Kalau lagi di Tanjungredeb, saya selalu nyari warung Bu Lurah di pinggir Jalan Sudirman. Tempatnya sederhana, tapi jajanan murahnya bikin nagih. Salah satu favorit saya adalah pisang goreng kriuk. Harganya nggak sampai lima ribu rupiah, tapi rasanya bangeet enak. Pisang goreng memang mudah ditemui di mana-mana, tapi versi Bu Lurah punya keunikan sendiri.
Rahasia Pisang Goreng Kriuk ala Warung Bu Lurah
Bu Lurah pakai pisang kepok yang matangnya pas. Nggak terlalu lembek, tapi manisnya juara. Pernah saya tanya kenapa pilih pisang kepok. Katanya, teksturnya padat saat digoreng, nggak mudah hancur, dan harganya terjangkau. Satu sisir pisang kepok ukuran sedang cuma delapan ribu rupiah, bisa diiris jadi dua puluh potong. Hitungannya, per potong cuma empat ratus rupiah.

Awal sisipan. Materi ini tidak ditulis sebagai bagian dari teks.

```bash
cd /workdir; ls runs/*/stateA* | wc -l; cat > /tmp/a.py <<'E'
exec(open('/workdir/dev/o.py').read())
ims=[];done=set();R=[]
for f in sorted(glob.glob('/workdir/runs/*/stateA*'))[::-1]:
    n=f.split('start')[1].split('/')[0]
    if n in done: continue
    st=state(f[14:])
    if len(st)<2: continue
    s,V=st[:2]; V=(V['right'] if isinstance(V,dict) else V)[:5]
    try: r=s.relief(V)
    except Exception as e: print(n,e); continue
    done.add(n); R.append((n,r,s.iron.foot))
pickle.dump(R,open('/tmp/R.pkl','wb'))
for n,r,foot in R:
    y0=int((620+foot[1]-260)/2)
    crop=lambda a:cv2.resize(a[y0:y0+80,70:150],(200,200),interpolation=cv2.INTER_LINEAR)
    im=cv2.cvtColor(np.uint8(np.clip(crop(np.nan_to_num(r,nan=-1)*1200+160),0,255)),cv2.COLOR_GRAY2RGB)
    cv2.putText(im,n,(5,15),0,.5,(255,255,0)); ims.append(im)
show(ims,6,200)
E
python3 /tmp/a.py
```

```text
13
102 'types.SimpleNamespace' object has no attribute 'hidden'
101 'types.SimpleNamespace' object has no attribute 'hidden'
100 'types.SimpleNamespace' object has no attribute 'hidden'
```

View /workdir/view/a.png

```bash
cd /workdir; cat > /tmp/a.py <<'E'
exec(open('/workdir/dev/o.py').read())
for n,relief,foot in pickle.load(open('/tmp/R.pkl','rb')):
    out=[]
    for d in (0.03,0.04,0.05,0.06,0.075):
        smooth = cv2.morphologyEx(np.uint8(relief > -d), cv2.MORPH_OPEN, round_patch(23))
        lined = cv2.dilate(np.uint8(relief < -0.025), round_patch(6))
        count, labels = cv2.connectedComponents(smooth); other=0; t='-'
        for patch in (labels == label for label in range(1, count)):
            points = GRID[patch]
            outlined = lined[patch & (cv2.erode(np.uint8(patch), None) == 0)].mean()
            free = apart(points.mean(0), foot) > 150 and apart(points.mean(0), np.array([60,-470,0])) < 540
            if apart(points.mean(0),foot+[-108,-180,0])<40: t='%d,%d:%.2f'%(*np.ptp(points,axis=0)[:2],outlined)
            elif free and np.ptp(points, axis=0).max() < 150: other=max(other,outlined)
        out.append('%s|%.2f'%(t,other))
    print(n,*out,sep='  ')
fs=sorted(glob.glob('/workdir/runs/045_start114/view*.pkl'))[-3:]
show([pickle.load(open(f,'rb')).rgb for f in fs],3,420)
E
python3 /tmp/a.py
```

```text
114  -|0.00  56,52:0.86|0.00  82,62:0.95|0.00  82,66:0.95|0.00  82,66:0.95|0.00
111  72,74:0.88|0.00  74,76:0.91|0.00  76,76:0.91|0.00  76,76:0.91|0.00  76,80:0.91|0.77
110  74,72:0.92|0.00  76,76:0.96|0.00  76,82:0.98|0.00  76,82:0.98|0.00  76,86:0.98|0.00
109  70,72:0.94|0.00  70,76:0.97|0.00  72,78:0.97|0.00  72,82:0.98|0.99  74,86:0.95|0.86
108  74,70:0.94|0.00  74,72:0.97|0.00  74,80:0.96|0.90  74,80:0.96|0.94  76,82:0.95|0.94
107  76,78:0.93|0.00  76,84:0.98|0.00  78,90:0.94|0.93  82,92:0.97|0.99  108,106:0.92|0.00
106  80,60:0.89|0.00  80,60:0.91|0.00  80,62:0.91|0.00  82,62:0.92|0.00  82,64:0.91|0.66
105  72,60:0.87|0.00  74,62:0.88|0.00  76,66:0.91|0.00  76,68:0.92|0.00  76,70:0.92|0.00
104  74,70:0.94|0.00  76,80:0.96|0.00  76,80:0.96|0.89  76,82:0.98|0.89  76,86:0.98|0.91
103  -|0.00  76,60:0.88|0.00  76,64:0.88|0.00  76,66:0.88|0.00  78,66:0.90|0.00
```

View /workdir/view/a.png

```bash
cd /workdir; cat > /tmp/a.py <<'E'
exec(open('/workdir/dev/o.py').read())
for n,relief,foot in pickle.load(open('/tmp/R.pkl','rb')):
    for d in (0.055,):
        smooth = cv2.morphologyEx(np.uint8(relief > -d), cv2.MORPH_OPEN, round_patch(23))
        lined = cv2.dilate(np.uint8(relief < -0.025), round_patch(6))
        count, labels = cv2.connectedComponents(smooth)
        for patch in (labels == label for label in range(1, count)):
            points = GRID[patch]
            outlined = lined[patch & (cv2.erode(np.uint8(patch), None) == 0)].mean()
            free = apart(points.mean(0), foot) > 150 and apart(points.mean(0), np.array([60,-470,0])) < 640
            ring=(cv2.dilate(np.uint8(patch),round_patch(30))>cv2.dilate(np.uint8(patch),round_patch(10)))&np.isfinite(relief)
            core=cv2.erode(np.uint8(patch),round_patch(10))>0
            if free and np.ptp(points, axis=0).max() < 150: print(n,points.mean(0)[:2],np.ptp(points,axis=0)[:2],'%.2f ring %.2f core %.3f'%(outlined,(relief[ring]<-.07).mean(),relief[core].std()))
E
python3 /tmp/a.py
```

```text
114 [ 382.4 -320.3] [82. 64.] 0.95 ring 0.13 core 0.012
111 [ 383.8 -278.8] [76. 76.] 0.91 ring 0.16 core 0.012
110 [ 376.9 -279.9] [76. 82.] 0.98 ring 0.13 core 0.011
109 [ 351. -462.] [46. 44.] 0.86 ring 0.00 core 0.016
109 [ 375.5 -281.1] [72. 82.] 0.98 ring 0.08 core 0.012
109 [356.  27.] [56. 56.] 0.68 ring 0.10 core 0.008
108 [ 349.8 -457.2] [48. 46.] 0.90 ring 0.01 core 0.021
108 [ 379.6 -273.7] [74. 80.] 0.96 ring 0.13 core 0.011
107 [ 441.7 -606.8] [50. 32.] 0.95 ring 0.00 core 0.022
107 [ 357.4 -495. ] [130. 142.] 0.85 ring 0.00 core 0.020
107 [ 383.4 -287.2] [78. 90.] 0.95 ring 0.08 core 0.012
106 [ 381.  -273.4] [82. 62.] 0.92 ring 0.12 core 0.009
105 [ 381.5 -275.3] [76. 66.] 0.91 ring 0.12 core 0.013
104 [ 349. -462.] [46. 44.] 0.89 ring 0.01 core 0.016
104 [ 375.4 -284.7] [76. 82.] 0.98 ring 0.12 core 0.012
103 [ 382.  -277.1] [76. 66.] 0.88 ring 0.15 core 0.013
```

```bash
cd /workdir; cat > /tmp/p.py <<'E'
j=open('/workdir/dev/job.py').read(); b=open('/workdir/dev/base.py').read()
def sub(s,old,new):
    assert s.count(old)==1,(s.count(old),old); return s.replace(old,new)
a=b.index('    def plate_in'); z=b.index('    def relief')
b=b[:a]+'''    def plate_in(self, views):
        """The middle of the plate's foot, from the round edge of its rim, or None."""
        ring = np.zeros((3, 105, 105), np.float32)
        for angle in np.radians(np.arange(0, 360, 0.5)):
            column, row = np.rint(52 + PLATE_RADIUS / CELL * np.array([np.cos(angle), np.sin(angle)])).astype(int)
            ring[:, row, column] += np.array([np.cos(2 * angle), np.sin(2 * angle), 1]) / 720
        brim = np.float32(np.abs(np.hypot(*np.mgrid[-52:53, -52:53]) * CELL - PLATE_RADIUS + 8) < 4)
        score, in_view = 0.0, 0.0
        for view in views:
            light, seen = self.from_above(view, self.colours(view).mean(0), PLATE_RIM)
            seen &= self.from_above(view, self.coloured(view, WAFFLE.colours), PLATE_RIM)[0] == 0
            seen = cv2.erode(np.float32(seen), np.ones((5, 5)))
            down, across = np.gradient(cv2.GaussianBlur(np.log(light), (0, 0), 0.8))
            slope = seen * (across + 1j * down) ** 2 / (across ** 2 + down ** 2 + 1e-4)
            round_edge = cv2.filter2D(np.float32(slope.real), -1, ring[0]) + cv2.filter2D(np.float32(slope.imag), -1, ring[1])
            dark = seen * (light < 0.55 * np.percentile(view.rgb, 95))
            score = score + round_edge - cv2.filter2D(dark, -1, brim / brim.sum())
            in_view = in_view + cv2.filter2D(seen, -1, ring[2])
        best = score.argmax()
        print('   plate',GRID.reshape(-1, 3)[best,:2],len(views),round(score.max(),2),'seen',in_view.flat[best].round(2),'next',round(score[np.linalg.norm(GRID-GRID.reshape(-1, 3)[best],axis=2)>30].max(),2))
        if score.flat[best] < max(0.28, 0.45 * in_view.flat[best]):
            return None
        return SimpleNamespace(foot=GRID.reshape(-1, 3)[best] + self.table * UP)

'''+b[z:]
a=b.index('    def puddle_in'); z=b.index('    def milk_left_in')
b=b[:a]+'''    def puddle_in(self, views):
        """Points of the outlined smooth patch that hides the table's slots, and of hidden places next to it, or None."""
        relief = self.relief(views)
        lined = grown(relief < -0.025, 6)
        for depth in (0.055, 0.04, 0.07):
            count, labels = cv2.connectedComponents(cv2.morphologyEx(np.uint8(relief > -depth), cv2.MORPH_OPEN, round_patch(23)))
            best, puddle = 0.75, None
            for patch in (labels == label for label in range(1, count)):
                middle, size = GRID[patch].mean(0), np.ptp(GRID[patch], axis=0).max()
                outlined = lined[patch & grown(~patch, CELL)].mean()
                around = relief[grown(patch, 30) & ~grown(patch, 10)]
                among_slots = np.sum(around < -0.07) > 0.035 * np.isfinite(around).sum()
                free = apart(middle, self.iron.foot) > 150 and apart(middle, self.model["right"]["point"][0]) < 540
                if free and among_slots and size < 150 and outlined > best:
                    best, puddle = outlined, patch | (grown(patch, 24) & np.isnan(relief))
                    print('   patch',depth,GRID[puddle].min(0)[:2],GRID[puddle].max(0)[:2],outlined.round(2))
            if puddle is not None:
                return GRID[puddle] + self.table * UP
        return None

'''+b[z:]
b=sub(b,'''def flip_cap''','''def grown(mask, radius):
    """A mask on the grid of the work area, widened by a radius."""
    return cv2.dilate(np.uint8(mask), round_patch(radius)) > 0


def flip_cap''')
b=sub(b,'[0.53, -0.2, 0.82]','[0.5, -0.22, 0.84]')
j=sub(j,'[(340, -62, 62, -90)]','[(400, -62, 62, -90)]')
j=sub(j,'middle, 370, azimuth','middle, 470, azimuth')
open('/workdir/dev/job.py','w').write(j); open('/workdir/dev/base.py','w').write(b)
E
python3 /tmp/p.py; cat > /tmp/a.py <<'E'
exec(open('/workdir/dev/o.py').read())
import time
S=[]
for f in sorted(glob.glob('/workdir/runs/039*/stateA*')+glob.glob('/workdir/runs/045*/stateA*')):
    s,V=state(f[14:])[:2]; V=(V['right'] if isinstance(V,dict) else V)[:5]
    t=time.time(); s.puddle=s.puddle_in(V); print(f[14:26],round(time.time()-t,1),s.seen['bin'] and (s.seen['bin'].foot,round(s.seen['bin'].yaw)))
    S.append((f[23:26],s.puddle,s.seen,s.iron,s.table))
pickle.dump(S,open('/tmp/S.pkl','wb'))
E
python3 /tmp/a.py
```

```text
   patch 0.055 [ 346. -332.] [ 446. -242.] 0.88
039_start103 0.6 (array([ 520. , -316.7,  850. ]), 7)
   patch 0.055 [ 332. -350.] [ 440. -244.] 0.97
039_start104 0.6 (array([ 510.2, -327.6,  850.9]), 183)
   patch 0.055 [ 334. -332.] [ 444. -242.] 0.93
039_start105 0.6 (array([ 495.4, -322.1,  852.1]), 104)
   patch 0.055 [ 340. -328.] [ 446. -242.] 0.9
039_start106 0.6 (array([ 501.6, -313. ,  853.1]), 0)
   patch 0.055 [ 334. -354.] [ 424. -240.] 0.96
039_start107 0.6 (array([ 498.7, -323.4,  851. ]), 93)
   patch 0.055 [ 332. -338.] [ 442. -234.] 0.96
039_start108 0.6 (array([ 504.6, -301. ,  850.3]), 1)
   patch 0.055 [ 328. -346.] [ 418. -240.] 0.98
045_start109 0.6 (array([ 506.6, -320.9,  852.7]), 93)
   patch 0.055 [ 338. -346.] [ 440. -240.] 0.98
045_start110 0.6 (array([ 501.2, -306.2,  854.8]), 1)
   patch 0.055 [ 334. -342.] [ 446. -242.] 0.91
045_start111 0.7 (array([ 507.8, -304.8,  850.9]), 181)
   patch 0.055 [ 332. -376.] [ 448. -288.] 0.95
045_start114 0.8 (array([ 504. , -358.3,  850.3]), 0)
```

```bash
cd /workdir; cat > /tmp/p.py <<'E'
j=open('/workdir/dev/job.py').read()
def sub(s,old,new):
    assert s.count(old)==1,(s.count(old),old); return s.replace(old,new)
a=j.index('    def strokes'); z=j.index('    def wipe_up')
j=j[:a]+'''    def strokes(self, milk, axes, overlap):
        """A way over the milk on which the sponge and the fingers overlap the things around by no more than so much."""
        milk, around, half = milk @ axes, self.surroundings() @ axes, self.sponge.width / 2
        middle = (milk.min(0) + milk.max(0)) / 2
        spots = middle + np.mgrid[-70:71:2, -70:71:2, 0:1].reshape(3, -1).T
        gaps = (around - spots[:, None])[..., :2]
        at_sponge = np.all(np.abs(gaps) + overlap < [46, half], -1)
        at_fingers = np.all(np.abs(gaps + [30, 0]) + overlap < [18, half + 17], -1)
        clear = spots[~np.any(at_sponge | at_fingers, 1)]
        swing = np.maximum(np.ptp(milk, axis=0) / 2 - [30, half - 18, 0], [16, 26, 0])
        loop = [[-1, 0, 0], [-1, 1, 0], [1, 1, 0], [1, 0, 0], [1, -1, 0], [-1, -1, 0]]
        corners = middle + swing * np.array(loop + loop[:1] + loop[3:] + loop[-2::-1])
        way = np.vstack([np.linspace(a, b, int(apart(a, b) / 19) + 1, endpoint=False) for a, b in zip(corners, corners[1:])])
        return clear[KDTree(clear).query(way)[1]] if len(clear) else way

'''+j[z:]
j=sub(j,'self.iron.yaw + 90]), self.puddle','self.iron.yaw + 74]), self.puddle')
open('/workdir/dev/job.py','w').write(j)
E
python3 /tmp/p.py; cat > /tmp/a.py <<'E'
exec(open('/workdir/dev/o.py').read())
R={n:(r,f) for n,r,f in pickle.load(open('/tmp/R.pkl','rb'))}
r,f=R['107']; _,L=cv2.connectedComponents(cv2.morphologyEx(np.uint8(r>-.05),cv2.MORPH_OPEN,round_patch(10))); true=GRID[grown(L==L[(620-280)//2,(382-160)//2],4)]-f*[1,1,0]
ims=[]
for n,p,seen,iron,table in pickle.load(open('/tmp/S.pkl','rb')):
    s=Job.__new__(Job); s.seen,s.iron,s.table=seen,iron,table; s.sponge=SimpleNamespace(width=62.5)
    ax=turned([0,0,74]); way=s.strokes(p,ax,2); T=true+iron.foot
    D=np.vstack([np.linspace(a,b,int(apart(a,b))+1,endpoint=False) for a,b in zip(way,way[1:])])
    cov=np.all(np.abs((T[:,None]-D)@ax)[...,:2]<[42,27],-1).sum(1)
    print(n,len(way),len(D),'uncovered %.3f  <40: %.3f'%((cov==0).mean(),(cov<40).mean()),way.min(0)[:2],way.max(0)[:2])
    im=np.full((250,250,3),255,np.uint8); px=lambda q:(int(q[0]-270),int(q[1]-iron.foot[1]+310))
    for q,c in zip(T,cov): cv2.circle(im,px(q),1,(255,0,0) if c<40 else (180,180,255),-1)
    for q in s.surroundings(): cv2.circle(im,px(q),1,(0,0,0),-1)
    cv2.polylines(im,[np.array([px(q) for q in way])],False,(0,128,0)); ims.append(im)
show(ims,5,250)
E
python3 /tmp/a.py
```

Adonannya sederhana banget: tepung terigu, sedikit tepung beras, garam, dan air es. Nah, kuncinya ada di air esnya. Bu Lurah sengaja nyimpan air di kulkas semalaman. Setelah tepung dicampur, adonan diaduk sebntar, terus irisan pisang langsung dicelup dan digoreng di minyak panas yang banyak. Hasilnya, kulit pisang gorengnya renyah berpasir—kriuk di luar, lembut di dalam.
Saya biasa pesan lima potong dengan harga tiga ribu rupiah. Ditambah cabai rawit hijau dan sedikit gula putih taburan, rasanya makin klop. Jajanan ini bukan cuma murah, tapi juga mengenyangkan. Banyak pekerja bangunan dan supir angkot yang mampir di warung Bu Lurah sebelum magrib. Mereka bilang, cukup lima ribu rupiah dan segelas teh hangat, tenaga langsung balik lagi.
Selain pisang goreng, Bu Lurah juga jual singkong goreng dan ubi goreng, semuanya harganya antara tiga sampai lima ribu rupiah. Tapi pisang goreng tetap yang paling laris. Saya sendiri lebih suka versi kriuk ini daripada pisang goreng biasa yang lembek. Resepnya sederhana, bahannya murah, tapi hasilnya bikin nagih.
Jajanan khas murah seperti pisang goreng buatan Bu Lurah mengingatkan saya bahwa kenikmatan nggak harus mahal. Sore hari dengan pisang goreng kriuk dan obrolan ringan di warung tepi jalan—itulah kesederhanaan yang sering saya rindukan. Kalau Anda mampir ke Tanjungredeb, coba deh mampir ke warung Bu Lurah. Siapa tahu Anda juga jatuh hati pada sepiring pisang goreng kriuk seharga tiga ribu rupiah.